The time is 1935, when functional families were the rule-- or so they tell us-- when hard work and determination paid off and you didn't have to use connections and treachery to succeed. (And all '50s families were like the Cleavers and '70s families were like the Bradys...)

Billy Coleman (Joseph Ashton) is growing up on an Oklahoma farm with his parents (Dave Matthews and Renee Faia) and two little sisters. Grandpa (Dabney Coleman) lives nearby and runs the local general store.

Billy wants huntin' dogs so bad he can taste them-- and if the Depression gets any worse he may have to. Because "he ain't got no quit in him" Billy does odd jobs until he saves the money to send away for a pair of hounds, which he has to run away from home to pick up in a neighboring town. There he gets into a fight with some "city boys" (they wear shoes) and meets the kindly sheriff (Ned Beatty).

He brings the dogs home, naming them Dan and Ann (which become "Ol' Dan" and "Li'l Ann") along the way.

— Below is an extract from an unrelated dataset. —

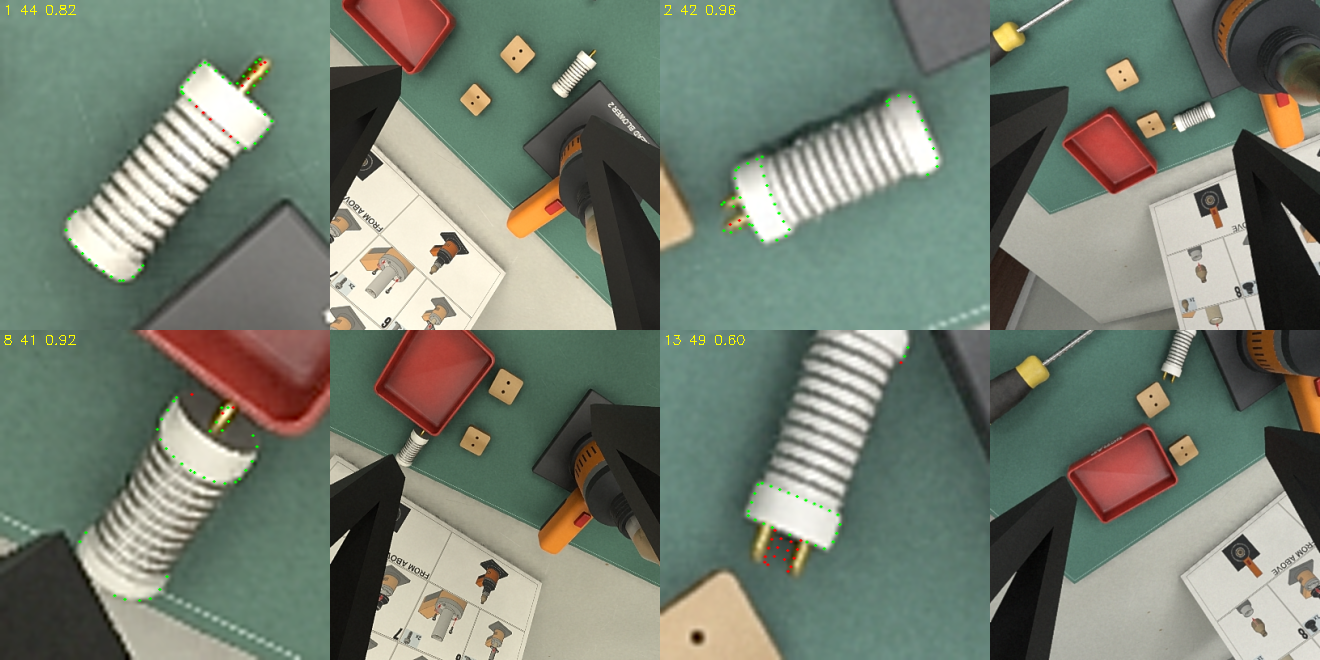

Before anyone can say, "Omigod, two more mouths to feed!" Billy's taught them to hunt coons-- raccoons, lest anyone remember other period slang-- and a thriving cottage industry is born.

To keep the film family friendly (and to save on effects and/or advanced animal training) the makers have gone to extremes to avoid showing violence. This means that except for the two main dogs there's almost never more than one animal in the frame at a time. It's all in the editing: cut from raccoon running to dogs running and you assume the dogs are chasing the raccoon. (An exception is explained in one of the DVD extras, an interview with the trainers.)

This method glosses over the transition from a live coon up a tree to a coonskin on the barn wall, and in one scene where a person is killed accidentally there's so little shown you have to piece together what happened from the scene that follows.

The story unfolds episodically: the dogs' first hunt, the hunt for the Pritchards' "ghost coon," and the 20th Annual Ozark Coonhound Championship. Although nothing's presented on a fantasy level, we're supposed to believe the dogs understand Billy when he talks to them, as when he explains they have to leave the coons they've treed and go look for Grandpa.

There are tears to be shed, for Billy will eventually ask, "Mom, do you think God made a heaven for dogs?" (Elvis already told us, "If there's a heaven where good doggies go, Old Shep has a wonderful home." Can't someone weigh in with a theological answer?)

OK, what about the acting? You've got your old pros-- Coleman, Beatty, and Kris Kristofferson, who plays Billy all grown up and narrates the story; and you've got the rest, most of whom exude the naturalness of nonprofessionals in Italian neorealist classics, only less so.

Yes, Dave's in the latter group. He has an unfortunate habit of nodding his head, as if to show he's awake, every time the camera points at him; but he looks good, even in Depression-era overalls, and has a pleasant enough screen presence that he doesn't embarrass himself. It will be interesting to see what a better director, Wayne Wang, gets out of him in Because of Winn-Dixie.

Alison Kraus and Wynonna are the best-known artists on the DMB-free soundtrack. Steve Holy sings the closing song, "Way Back When," which would have worked better at the beginning to set the mood of "...a time when love was saved for the wedding day."

If you want to return to that mythical time, "Where the Red Fern Grows" will take you there. It's the best movie of its kind in a coon's age. Of course, coons didn't live to be very old when Dan and Ann were around.


Young Billy Coleman "ain't got no quit in him" when it comes to finding a hunting dog.